NOT DESIGNATED FOR PUBLICATION BEFORE THE ARKANSAS WORKERS’ COMPENSATION COMMISSION CLAIM NO. G307065 RUSSELL A. PAYNE, EMPLOYEE CLAIMANT ARKANSAS DEPT. OF TRANSPORTATION, EMPLOYER RESPONDENT PUBLIC EMPLOYEE CLAIMS DIVISION, INSURANCE CARRIER RESPONDENT OPINION FILED MAY 7, 2024 Upon review before the FULL COMMISSION in Little Rock, Pulaski County, Arkansas. Claimant represented by the HONORABLE EDDIE H. WALKER, Attorney, Fort Smith, Arkansas. Respondents represented by the CHARLES H. McLEMORE, Attorney, Little Rock, Arkansas. Decision of Administrative Law Judge: Affirmed and Adopted. OPINION AND ORDER Respondent appeals and Claimant cross-appeals an amended opinion and order of the Administrative Law Judge filed December 22, 2023. In said order, the Administrative Law Judge made the following findings of fact and conclusions of law: 1. The stipulations agreed to by the parties at a pre-hearing conference conducted on October 4,
PAYNE - G307065 2023, and contained in a pre-hearing order filed that same date are hereby accepted as fact. 2. Claimant has failed to prove by a preponderance of the evidence that he is entitled to permanently totally disabled as a result of his compensable injury. Claimant has met his burden of proving by a preponderance of the evidence that he has suffered a loss in wage earning capacity in an amount equal to 50% to the body as a whole. 3. Respondent has controverted claimant’s entitlement to all unpaid indemnity benefits. 4. Pursuant to A.C.A. §11-9-411 respondent is entitled to an offset in an amount equal to $189.06 per week. We have carefully conducted a de novo review of the entire record herein and it is our opinion that the Administrative Law Judge’s December 22, 2023 decision is supported by a preponderance of the credible evidence, correctly applies the law, and should be affirmed.
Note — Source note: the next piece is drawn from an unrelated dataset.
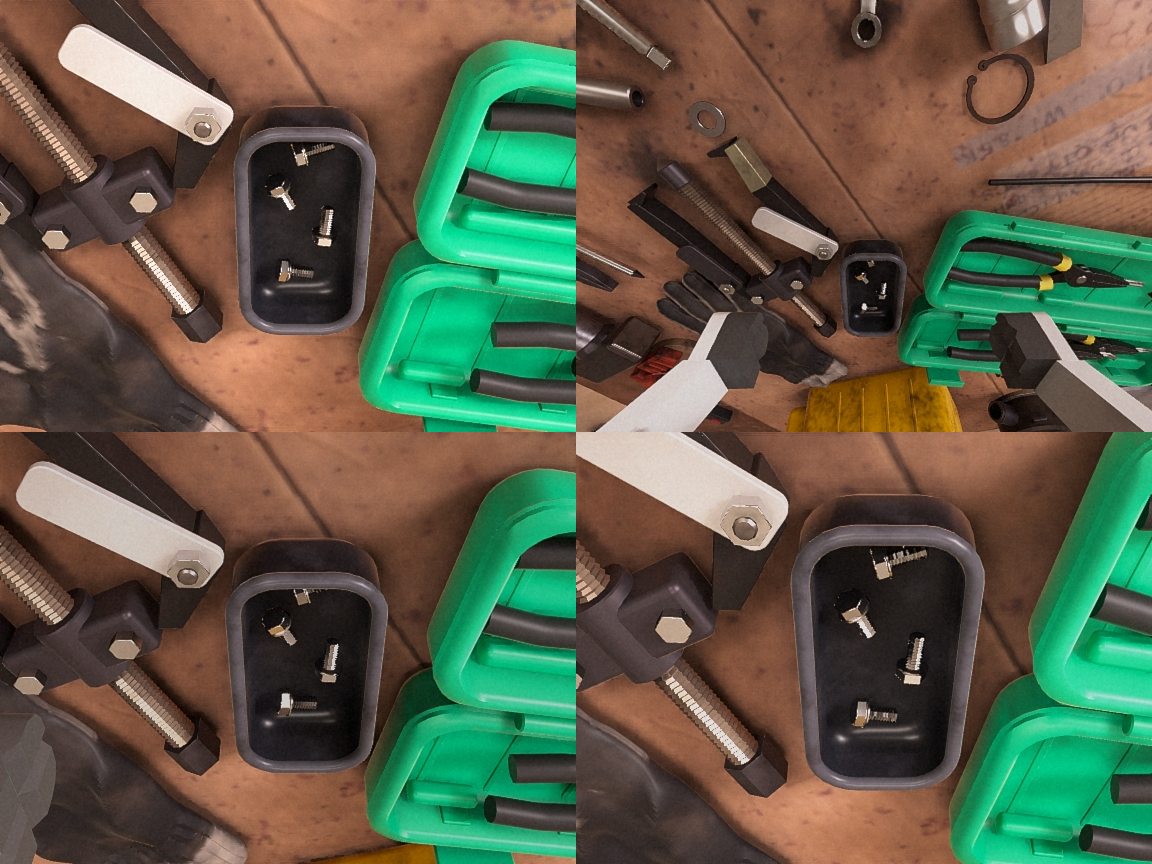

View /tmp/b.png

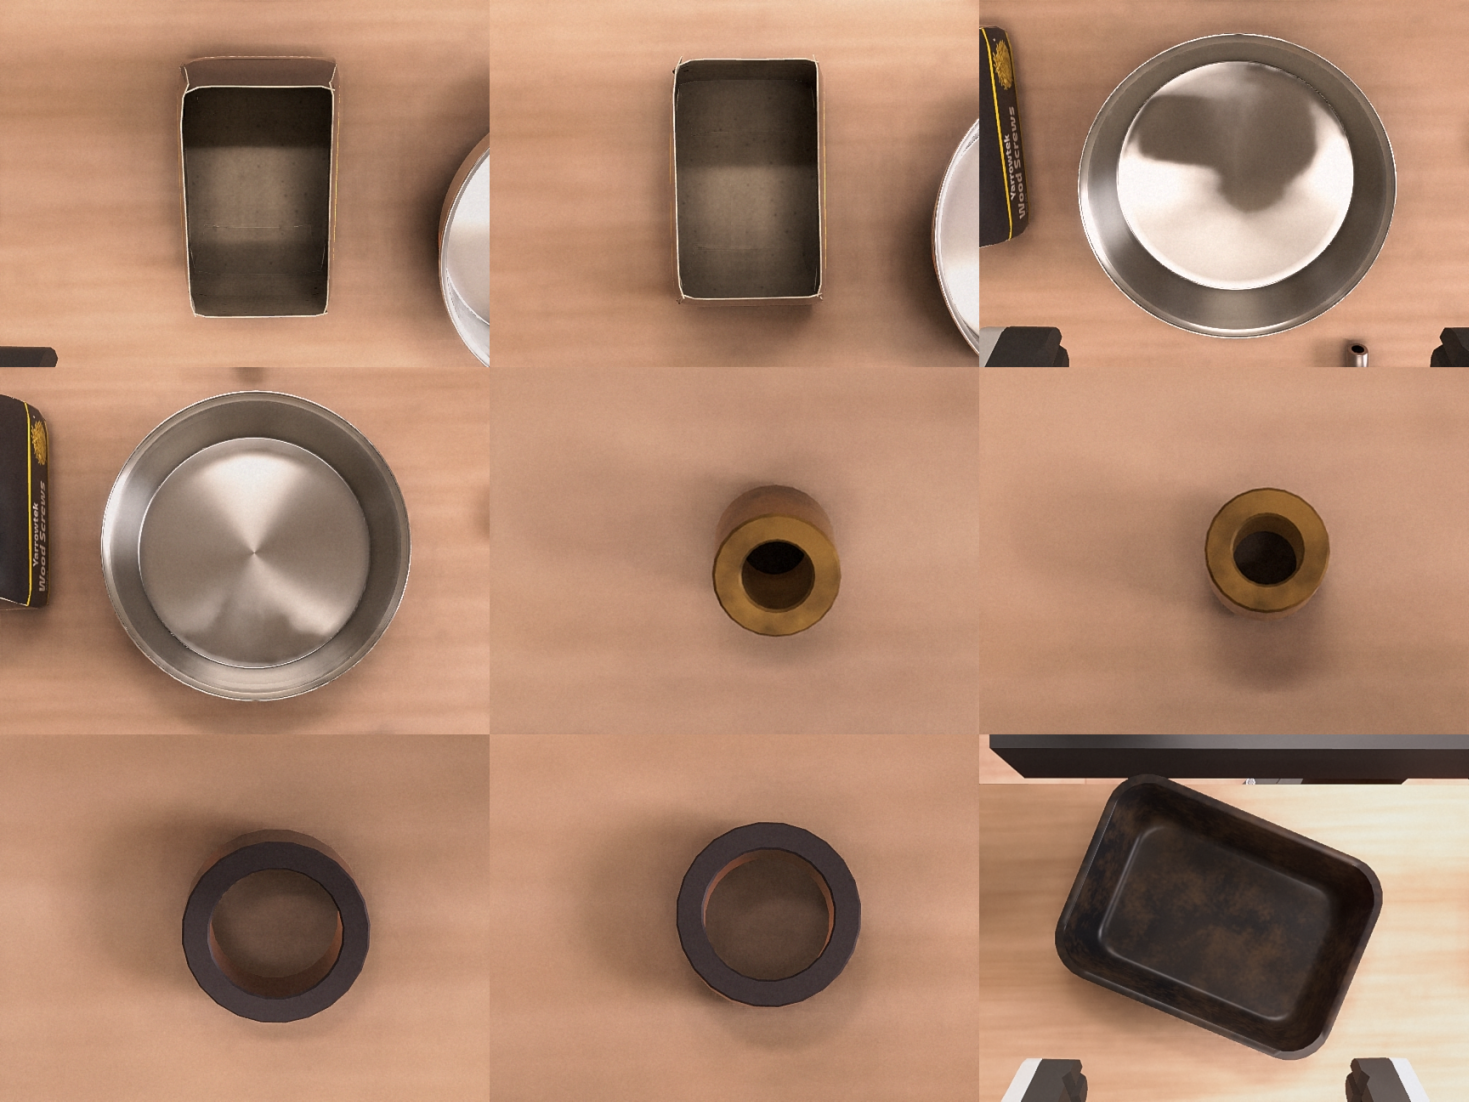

Specifically, we find from a preponderance of the evidence that the findings made by the Administrative Law Judge are correct and they are, therefore, adopted by the Full Commission. All accrued benefits shall be paid in a lump sum without discount and with interest thereon at the lawful rate from the date of the Administrative Law Judge’s decision in accordance with Ark. Code Ann. §11-9-809 (Repl. 2012). For prevailing on this appeal before the Full Commission, Claimant’s attorney is entitled to fees for legal services in accordance with Ark. Code
PAYNE - G307065 Ann. §11-9-715 (Repl. 2012). For prevailing on appeal to the Full Commission, the Claimant’s attorney is entitled to an additional fee of five hundred dollars ($500), pursuant to Ark. Code Ann. §11-9-715(b) (Repl. 2012). IT IS SO ORDERED. _______________________________ SCOTTY DALE DOUTHIT, Chairman _______________________________ M. SCOTT WILLHITE, Commissioner Commissioner Mayton concurs, in part, and dissents, in part. CONCURRING AND DISSENTING OPINION I concur, in part, and dissent, in part, from the majority’s opinion. Specifically, I concur with the finding that the claimant has not proven by a preponderance of the credible evidence that he is permanently and totally disabled as a result of his compensable injury. However, in my de novo review of the file, I dissent from the finding that the claimant has met his burden of proving by a preponderance of the credible evidence that he has suffered a loss in wage earning capacity in an amount equal to 50% of the whole body.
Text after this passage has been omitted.